Project Demonstration
00:00 Project Demo and Overview. In Wordle, you have six attempts to guess a secret five-letter word. After each guess, you’ll get feedback about which letters are correctly placed, which are misplaced, and which are wrong.
00:15 The New York Times bought the original Wordle in early 2022, and you can now play the game on their website. The game has a social aspect that you won’t re-create in this project.
00:26 The New York Times version of the game has one secret word per day, and all the players are guessing the same word. Your version of the game will look as seen on-screen.
00:38 After you make a guess, each letter is categorized. Correct letters are marked in green, misplaced letters are marked in yellow, and wrong letters are marked in gray.
00:48 If you make any mistakes, such as guessing a word with six letters, then the game will give you appropriate feedback and let you take another guess.
00:59 An important part of this project is bootstrapping the application early.
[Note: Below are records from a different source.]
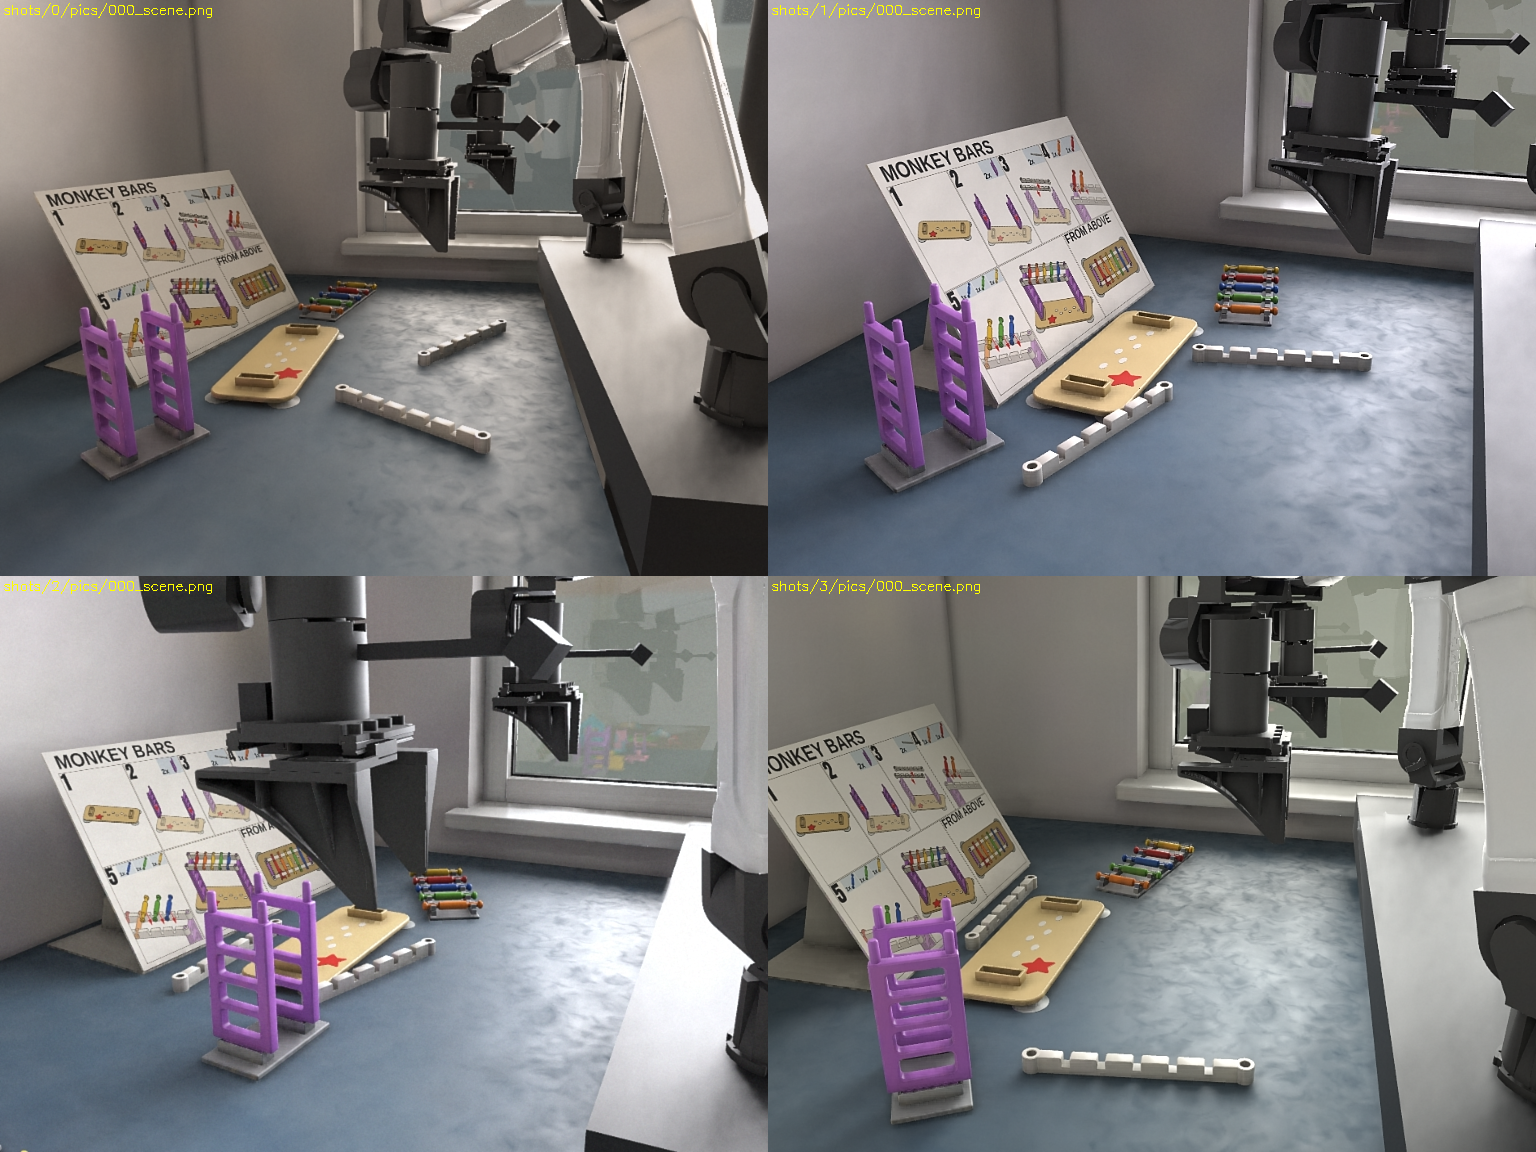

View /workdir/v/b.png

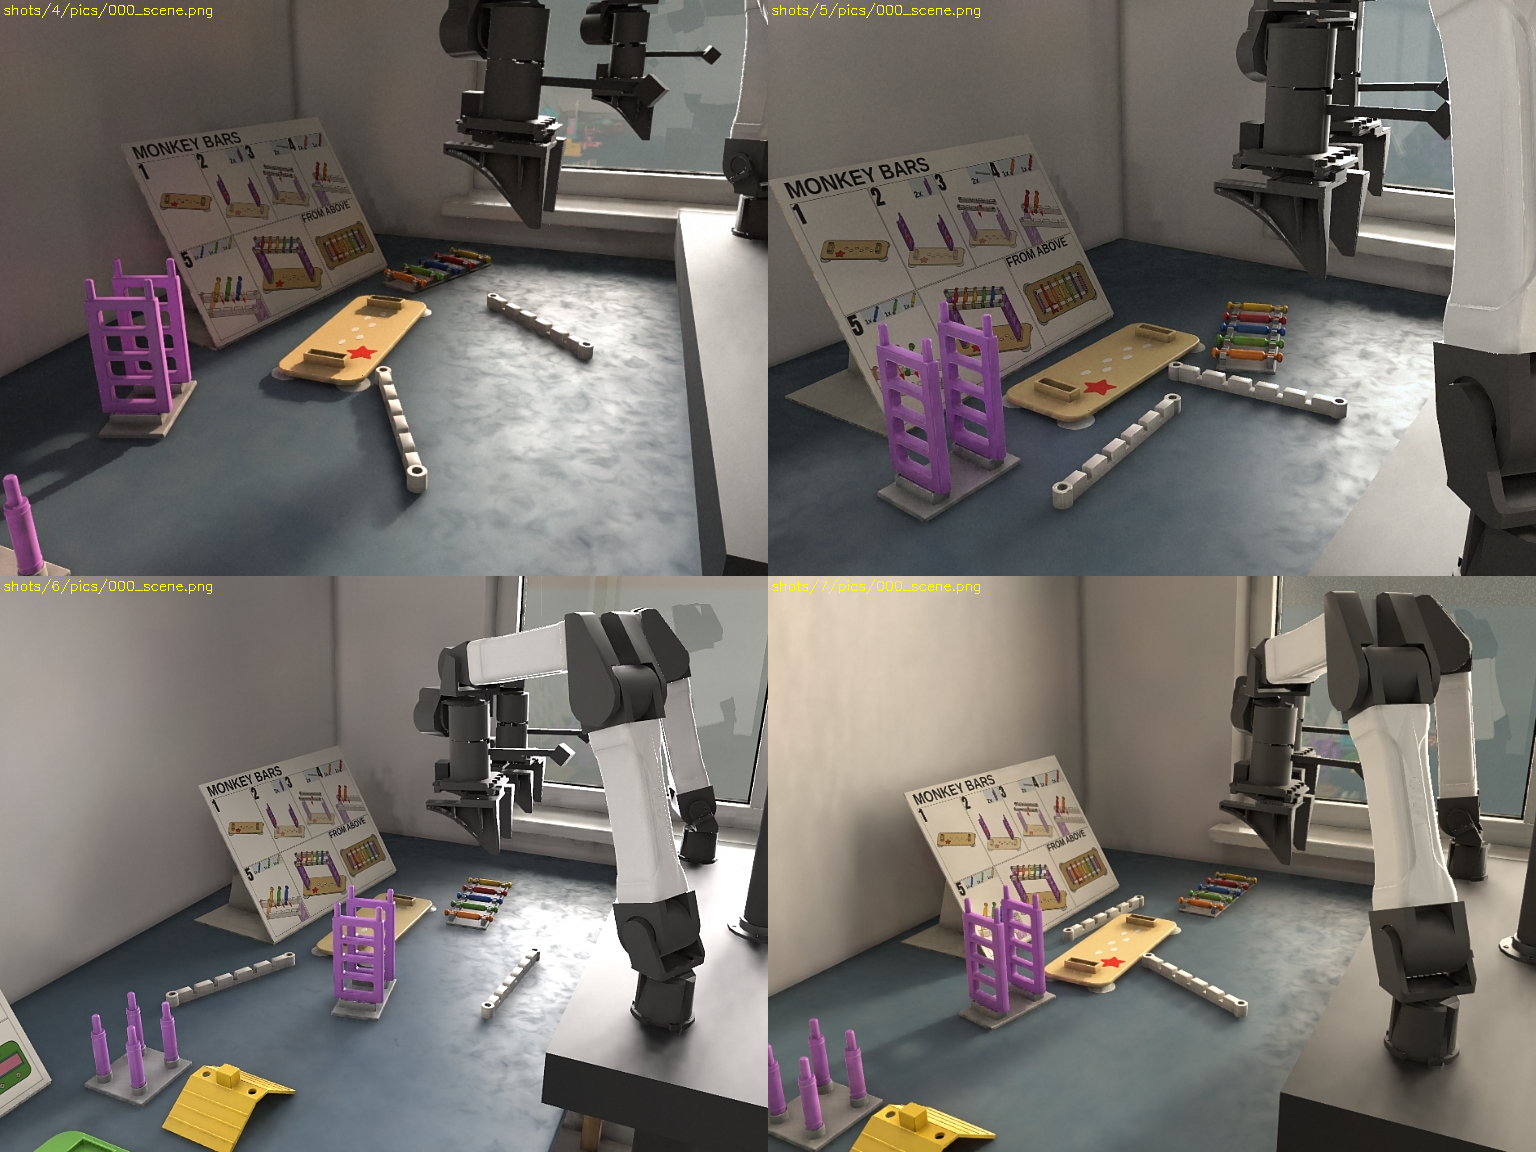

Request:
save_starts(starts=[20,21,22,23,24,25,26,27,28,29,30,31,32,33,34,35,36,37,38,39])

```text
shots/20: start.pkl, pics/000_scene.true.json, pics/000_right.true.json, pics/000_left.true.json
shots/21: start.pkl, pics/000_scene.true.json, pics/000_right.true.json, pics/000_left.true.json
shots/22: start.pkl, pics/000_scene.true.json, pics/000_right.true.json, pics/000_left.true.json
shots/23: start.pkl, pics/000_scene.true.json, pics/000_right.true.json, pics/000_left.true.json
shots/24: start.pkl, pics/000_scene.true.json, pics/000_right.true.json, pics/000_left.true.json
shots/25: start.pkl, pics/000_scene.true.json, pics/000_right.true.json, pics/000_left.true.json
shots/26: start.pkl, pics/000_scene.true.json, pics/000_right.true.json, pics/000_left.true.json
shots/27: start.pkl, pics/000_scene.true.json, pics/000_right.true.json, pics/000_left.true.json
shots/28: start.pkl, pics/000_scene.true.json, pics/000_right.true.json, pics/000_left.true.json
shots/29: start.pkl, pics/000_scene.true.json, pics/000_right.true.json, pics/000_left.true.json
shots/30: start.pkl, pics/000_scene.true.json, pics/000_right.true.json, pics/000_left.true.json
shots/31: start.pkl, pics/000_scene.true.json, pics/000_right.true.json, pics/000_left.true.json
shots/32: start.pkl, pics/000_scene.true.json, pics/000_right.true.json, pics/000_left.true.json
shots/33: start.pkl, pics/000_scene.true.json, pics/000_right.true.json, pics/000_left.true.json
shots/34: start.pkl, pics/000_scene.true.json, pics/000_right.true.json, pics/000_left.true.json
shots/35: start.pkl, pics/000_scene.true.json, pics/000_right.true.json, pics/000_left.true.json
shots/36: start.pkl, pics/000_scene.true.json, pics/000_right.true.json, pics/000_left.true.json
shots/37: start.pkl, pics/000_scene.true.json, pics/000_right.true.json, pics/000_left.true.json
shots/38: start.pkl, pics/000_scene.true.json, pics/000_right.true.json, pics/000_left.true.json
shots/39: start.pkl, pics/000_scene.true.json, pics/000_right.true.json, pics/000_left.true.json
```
You want to have code that runs so that you can test that the code works, and you can experiment with different ways of implementing the features that you need in the game.
01:11 You’ll build your Wordle clone iteratively, going through the steps seen on-screen: creating a simple prototype that allows you to guess a secret word and gives you feedback on the individual letters, making the game more interesting by including a list of words that the game randomly chooses from, refactoring the code to use functions, adding color and style to the game using the Rich library, providing actionable feedback to your users when they play the game, and improving the user interface by adding the status of all the letters in the alphabet. As you work through the course, you’ll see how you can start with a small idea and grow it into our full-featured application. After all, that was Wordle’s journey.
01:53 And in the next section of the course, you’ll start yours.